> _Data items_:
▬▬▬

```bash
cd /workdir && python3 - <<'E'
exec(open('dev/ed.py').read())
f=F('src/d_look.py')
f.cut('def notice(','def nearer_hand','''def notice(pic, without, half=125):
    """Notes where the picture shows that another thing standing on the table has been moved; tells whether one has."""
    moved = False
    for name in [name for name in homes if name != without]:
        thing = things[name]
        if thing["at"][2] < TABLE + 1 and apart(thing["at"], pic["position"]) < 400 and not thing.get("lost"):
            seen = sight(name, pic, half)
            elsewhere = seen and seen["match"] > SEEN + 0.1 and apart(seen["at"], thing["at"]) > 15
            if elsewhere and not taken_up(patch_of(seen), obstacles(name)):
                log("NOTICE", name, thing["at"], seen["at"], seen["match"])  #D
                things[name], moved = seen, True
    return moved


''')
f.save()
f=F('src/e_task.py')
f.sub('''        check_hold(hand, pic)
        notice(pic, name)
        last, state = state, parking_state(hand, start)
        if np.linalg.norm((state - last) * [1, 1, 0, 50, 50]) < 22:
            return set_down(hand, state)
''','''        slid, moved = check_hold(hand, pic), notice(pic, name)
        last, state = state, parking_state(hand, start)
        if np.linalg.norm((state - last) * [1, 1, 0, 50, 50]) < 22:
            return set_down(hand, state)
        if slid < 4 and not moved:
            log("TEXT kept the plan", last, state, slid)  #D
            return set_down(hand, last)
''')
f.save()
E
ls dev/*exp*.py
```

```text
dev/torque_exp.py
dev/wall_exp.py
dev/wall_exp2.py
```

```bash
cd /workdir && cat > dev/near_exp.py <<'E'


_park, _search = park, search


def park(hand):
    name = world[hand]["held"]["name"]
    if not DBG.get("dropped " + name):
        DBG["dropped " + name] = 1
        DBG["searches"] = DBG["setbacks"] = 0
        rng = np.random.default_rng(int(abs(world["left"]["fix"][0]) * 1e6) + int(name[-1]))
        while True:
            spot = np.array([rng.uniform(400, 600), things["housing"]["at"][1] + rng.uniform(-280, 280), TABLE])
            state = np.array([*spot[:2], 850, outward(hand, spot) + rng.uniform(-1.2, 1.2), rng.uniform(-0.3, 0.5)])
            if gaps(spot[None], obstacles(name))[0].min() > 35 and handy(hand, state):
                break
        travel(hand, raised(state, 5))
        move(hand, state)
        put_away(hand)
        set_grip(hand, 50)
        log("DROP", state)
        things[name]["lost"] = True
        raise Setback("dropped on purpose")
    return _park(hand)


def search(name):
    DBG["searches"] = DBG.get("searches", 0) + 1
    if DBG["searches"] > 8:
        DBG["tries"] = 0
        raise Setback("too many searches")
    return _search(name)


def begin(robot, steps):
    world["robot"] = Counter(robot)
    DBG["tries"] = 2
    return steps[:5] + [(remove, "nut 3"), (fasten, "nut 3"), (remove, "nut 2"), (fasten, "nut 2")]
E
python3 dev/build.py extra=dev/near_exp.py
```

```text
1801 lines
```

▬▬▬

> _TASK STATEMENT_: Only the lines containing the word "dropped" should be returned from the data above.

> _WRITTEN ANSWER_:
    if not DBG.get("dropped " + name):
        DBG["dropped " + name] = 1
        raise Setback("dropped on purpose")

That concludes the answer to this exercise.